Die ersten Schiiten kamen vermutlich kurz nach der Berührung des Islams mit dem Subkontinent - im achten Jahrhundert - in die Region. Doch auch hier blieb der Konflikt mit den Sunniten bestehen.

Als wichtigste Orte, in denen die Imamis durch ihre politische und kulturelle Bedeutung Einfluß bis in die heutige Zeit ausübten, gelten die gegenwärtig im nordindischen Unionsstaat Uttar Pradesh (U.P.) gelegenen Städte Lucknow und Jaunpur. Die beiden Orte wurden Zentren einer religiös-philosophischen Blüte, die sich in Wissenschaft, Kunst – insbesondere in architektonischer Hinsicht – in einer Form entwickelte die z.B. Jaunpur den Ruf einbrachte, als "Shiraz des Ostens" zu gelten. Lucknow, als heutige Landeshauptstadt von U.P., gilt nach wie vor als Ort in dem Urdu, die Sprache der Muslime Nordindiens und Staatssprache Pakistans, am reinsten gesprochen wird. Die einstige Majorität der schiitischen Bevölkerung in den beiden Orten hat sich allerdings, durch die Teilung des Subkontinentes bzw. der Staatsgründung Pakistans und der damit verbundenen Exodus eindeutig zu Gunsten einer sunnitischen Bevölkerungsmehrheit verschoben.

Des weiteren gab es einen gewissen Einfluß der Schi’a in den Dekkan-Staaten (Golkonda).

Die Siebener-Schiiten: Ismaililiten (Ismaelis)

Die Ismaililiten, auch als Siebener-Schiiten bezeichnet, bekennen sich zu Ismail, dem ältesten Sohn des sechsten Imam Jafar. Innerhalb der Schia sind sie eine Minderheit, die sich aus Musta`liiten, Drusen, Karmaten, Bohoras und Khojas zusammensetzen.

Den Zwölfer-Schiiten zufolge hat Imam Jafar einen jüngeren Sohn, Musa-al-Kasim, zu seinem Nachfolger bestimmt, da Ismail vor seinem Vater starb. Die Ismaelis hingegen glauben, dass Ismail in der Verborgenheit verschwunden sei und der erwartete Mahdi ist.

Im Jahr 909 (isl. Jahr 295) rief einer ihrer Führer, der behauptete von Ismail abzustammen, sich selbst zum Mahdi aus und gründete einen Staat in Nordafrika. Der General seines Sohnes fiel siegreich in Ägypten ein (969 n. Chr.) und errichtete ein Kalifat. Der Staat wurde, benannt nach der Tochter des Propheten, mehr als zwei Jahrhunderte als Reich der Fatimiden berühmt. In diese Zeit fällt auch die Gründung der bedeutendsten islamischen Universität, die Al-Azhar in Kairo.

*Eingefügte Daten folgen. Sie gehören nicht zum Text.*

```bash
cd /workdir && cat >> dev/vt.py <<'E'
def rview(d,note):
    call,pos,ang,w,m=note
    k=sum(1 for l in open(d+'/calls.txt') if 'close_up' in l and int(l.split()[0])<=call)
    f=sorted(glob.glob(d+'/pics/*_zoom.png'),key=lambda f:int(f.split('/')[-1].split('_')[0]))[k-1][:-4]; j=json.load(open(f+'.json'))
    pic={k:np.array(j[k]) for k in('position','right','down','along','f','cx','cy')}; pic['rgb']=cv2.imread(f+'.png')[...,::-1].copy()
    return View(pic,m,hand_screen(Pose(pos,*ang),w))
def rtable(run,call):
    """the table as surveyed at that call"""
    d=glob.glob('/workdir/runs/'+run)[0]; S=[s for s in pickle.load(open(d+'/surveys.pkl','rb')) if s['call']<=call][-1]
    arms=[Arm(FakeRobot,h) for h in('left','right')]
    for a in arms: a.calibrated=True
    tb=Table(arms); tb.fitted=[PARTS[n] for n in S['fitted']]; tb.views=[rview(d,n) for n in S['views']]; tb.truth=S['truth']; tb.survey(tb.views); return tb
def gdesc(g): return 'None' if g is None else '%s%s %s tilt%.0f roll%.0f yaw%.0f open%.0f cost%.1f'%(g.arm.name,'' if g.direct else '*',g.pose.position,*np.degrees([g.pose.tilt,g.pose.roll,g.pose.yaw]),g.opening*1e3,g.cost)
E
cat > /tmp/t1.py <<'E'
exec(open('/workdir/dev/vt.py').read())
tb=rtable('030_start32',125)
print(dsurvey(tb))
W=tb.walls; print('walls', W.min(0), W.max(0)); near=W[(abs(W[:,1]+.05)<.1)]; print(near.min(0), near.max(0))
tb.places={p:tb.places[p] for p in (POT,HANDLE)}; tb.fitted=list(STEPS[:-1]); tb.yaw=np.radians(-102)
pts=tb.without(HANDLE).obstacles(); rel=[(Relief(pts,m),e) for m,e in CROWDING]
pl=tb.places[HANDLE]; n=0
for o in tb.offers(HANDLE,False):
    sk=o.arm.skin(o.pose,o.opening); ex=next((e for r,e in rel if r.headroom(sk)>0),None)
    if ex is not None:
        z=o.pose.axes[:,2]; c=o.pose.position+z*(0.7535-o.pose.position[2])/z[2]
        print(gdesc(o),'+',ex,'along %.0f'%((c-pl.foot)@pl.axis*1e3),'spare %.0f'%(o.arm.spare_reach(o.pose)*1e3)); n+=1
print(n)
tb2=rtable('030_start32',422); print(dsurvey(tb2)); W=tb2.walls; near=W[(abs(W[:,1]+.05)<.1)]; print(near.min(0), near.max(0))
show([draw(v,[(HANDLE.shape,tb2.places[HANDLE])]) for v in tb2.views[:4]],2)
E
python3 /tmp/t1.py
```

Die fatimidische Linie spaltete sich nach dem Tod des Kalifen Mustasir 1094. Das ägyptische Volk schloß sich dessen Sohn Musta’li an und der rechtmäßige Thronerbe Nizar mußte flüchten.(4) Der Imam in der Abstammungslinie der Fatimidenkalifen "verschwand" ebenfalls.

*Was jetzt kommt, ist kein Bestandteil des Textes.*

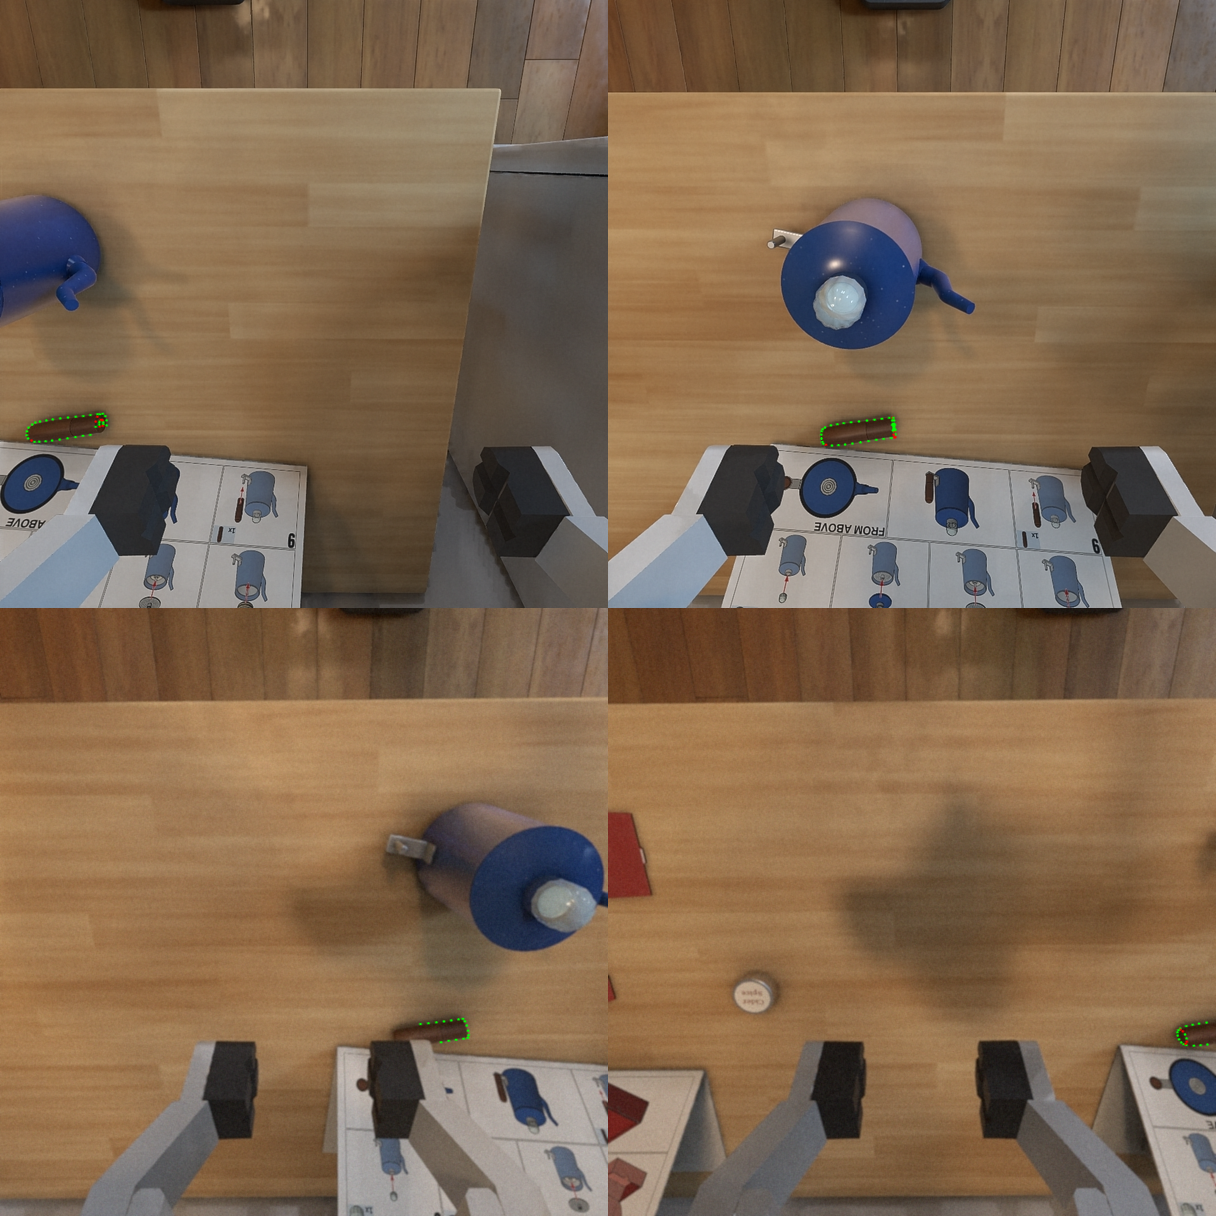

Ein kulturelles Zentrum der Karmaten war in Südasien bereits im 11. Jahrhundert Multan. Die im pakistanischen Punjab gelegene Stadt wurde von Daud beherrscht. Unter dessen Herrschaft wurde die Stadt zwei Mal von Mahmud von Ghazni angegriffen und zahlreiche Ismailiten wurden, da sie sich der Zusage, sich dem orthodoxen Islam zuzuwenden verweigerten, von den Truppen des berüchtigten Eroberers getötet.

Heute sind neben ismaelischen Minderheiten im nordafrikanischen Raum und dem Mittleren Osten Ismaelis vor allem in Afghanistan, Indien und Pakistan anzutreffen. Ihre beiden Zweige in Südasien sind heute die Bohoras und die Khojas.

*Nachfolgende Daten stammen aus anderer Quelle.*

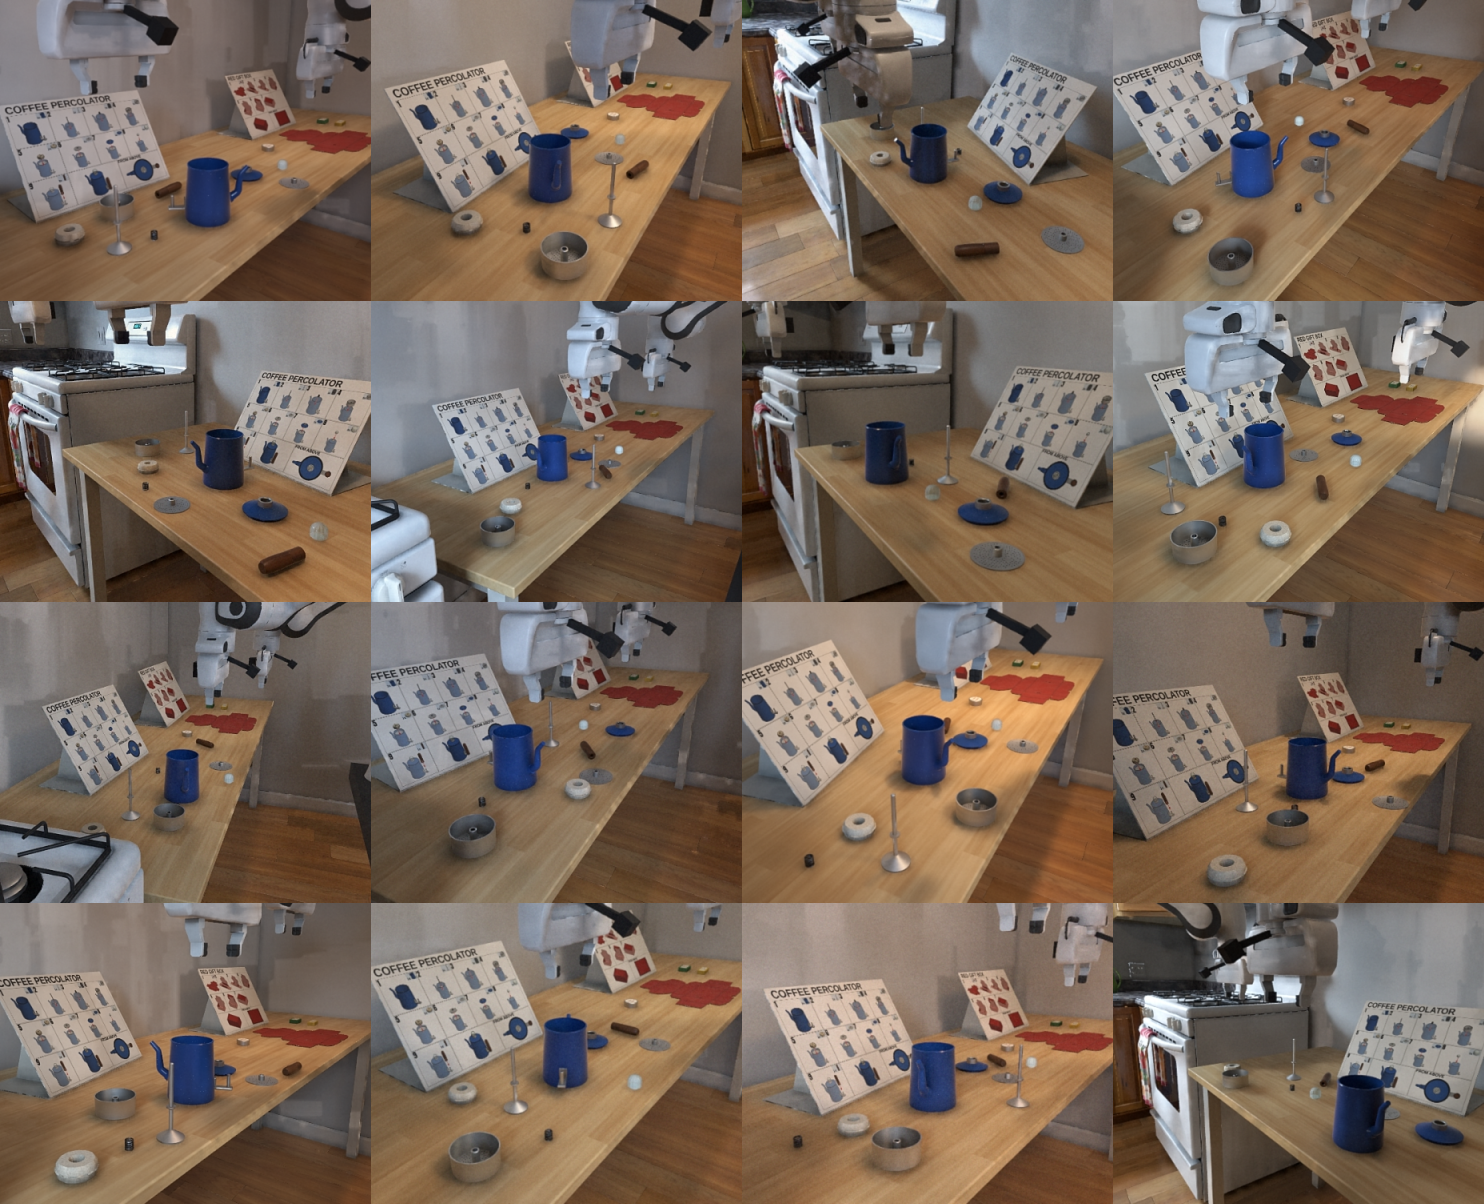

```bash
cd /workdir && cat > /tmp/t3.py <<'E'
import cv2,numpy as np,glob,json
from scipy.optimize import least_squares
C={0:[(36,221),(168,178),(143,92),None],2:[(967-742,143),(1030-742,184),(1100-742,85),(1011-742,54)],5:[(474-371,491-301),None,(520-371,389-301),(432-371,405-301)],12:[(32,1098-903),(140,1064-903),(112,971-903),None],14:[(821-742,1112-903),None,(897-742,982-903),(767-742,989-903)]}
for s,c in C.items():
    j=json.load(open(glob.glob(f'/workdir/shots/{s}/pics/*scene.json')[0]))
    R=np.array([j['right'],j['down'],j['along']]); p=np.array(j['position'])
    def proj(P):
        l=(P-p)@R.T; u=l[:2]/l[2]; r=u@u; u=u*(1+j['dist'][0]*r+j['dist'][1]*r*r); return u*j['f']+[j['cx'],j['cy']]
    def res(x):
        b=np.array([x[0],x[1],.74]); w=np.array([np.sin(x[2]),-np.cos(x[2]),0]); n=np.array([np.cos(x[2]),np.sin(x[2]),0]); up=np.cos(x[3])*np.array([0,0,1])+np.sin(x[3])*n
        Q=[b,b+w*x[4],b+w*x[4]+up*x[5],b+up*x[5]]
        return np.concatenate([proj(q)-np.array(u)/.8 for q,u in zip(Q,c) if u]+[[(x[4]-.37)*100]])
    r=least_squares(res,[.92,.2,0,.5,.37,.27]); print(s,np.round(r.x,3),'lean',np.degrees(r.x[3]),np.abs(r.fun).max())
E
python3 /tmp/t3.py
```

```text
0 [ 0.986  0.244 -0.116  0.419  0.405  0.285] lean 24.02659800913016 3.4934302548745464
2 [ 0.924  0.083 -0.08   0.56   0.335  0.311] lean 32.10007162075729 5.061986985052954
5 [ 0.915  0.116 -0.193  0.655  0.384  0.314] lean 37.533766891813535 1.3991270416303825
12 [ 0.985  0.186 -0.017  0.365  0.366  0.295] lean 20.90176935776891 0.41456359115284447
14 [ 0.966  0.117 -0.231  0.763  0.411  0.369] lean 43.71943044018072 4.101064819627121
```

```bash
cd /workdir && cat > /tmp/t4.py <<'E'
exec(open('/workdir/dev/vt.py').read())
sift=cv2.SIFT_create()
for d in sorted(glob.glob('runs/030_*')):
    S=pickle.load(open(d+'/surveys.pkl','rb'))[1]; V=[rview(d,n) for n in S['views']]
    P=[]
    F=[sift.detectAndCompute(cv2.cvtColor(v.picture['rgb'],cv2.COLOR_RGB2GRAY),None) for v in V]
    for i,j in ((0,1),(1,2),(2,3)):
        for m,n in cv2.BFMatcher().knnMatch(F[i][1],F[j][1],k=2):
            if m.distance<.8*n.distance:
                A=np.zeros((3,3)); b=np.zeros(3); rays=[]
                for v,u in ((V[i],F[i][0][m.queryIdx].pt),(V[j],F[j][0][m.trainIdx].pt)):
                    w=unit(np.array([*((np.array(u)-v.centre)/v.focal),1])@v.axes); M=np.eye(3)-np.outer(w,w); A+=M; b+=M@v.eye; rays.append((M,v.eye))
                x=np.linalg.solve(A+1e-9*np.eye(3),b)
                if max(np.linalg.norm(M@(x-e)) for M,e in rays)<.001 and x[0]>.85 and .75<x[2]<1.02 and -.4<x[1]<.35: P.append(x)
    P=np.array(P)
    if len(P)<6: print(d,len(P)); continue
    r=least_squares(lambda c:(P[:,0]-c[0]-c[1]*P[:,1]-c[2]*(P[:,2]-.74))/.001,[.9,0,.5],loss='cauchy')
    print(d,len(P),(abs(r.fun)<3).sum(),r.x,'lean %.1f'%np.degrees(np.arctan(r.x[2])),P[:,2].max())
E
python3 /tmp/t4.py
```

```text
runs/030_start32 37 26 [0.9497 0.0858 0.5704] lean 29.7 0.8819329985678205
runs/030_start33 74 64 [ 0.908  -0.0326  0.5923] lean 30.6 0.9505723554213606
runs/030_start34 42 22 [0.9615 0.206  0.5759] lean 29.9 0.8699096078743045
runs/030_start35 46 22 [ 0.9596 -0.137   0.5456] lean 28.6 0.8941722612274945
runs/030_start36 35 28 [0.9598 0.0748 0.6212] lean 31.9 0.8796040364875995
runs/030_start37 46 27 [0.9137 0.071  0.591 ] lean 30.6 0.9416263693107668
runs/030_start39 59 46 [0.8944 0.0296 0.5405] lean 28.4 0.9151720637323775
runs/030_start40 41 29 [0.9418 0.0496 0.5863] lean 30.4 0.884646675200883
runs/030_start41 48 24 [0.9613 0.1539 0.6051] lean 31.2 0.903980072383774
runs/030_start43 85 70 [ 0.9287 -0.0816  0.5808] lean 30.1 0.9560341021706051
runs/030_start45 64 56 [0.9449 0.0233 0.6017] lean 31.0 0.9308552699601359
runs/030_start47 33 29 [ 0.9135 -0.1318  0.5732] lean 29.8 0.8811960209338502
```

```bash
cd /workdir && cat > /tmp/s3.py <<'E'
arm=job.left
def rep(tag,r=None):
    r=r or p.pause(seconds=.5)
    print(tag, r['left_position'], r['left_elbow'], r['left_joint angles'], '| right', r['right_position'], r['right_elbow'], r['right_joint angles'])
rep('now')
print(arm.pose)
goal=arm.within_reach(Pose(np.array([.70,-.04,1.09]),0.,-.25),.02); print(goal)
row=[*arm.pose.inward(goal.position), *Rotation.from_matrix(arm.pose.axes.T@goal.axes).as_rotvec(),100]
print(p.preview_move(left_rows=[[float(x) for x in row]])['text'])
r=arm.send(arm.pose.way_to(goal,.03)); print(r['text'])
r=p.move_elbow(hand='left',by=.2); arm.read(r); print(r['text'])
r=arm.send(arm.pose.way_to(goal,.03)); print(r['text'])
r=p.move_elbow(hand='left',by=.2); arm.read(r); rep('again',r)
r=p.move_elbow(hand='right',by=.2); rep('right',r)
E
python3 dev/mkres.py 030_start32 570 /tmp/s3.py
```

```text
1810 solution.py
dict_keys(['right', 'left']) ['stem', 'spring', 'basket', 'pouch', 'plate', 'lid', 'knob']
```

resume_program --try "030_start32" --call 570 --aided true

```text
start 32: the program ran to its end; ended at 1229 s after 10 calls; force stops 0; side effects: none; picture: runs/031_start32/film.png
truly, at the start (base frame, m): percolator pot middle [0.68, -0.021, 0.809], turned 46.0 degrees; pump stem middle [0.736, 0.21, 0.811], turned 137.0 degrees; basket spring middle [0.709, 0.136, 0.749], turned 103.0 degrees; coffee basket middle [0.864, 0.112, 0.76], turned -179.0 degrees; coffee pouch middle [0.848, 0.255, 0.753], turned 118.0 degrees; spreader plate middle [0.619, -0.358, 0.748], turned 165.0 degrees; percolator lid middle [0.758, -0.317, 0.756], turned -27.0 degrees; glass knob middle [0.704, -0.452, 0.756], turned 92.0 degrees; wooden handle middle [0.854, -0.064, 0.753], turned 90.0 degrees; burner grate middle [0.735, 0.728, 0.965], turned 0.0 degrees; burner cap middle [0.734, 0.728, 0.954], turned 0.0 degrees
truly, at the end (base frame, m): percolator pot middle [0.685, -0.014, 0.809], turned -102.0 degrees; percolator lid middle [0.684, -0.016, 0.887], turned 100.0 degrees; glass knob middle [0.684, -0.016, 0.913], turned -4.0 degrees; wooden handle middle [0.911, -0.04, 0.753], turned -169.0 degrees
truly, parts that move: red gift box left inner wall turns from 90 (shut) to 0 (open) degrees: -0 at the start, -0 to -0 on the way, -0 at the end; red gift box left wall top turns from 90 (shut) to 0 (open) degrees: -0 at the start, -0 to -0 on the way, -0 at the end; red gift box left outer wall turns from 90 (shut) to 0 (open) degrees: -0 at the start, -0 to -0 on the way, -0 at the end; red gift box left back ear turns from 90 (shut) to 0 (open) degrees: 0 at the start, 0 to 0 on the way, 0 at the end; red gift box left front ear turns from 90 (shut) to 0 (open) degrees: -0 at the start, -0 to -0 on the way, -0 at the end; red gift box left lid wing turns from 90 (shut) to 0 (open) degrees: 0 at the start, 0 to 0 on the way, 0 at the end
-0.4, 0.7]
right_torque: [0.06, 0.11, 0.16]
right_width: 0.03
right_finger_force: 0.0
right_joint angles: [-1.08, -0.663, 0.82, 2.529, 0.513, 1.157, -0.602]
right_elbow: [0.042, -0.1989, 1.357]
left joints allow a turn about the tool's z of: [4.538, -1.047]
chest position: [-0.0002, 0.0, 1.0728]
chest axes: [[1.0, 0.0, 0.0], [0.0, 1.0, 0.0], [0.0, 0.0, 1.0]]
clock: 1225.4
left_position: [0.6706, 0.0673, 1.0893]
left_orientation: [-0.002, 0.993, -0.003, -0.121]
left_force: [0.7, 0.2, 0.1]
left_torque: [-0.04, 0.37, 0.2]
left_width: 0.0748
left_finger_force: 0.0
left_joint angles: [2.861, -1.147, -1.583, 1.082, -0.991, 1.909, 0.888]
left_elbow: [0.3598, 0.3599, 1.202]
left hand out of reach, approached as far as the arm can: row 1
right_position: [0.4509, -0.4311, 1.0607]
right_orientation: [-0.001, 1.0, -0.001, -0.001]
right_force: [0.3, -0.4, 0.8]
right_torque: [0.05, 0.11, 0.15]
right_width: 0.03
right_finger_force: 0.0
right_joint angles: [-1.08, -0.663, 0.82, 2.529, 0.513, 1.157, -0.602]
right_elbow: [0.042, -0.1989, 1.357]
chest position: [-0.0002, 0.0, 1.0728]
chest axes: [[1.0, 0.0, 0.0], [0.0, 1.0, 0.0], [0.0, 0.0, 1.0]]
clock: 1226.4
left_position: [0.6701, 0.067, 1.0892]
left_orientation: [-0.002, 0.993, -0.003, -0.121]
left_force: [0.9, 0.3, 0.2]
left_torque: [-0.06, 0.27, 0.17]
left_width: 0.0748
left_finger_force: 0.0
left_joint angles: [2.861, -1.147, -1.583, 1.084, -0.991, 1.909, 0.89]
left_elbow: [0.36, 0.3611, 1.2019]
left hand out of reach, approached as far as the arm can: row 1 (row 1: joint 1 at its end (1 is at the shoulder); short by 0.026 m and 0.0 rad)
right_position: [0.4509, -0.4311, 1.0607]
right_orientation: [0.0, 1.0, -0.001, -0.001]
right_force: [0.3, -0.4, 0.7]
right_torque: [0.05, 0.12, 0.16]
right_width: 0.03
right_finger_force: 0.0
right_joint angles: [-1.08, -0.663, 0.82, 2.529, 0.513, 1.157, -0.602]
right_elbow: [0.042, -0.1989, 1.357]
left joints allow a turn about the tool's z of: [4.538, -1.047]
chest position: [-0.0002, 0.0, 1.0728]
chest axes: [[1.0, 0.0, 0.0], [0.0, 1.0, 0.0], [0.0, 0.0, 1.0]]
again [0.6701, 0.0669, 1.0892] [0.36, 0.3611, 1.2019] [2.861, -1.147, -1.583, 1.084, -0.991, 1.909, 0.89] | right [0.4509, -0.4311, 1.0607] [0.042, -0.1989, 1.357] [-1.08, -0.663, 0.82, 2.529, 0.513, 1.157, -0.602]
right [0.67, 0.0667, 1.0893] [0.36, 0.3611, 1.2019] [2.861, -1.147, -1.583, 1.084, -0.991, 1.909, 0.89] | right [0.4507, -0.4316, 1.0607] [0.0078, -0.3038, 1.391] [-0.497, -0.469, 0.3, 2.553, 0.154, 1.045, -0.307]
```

Die Bohoras, einst eine reiche Kaufmannskaste aus Gujarat, verehren den Mullahji als geistiges Oberhaupt. Sie sind eine erfolgreiche Splittergruppe innerhalb des indischen Islams und haben zahlreiche Denker hevorgebracht, so etwa A. A. A. Fyzee, dessen Werk über den Gesetzeskodex des fatimidischen Qadi Nu‘ man heute noch bindend ist. Er war es auch, der den Islam sehr modern auslegte. Zu den Bohoras zählte sich aber auch Badruddin Tayyabiji (der erste muslimische Präsident des indischen Nationalkongresses) und Atiya Begum, die "Seelenfreundin" von Muhammad Iqbal. Aus ihren Reihen entstammte übrigens auch der Staatsgründer Pakistans, der als Quaid-e-Azam verehrte Mohammad Ali Jinnah.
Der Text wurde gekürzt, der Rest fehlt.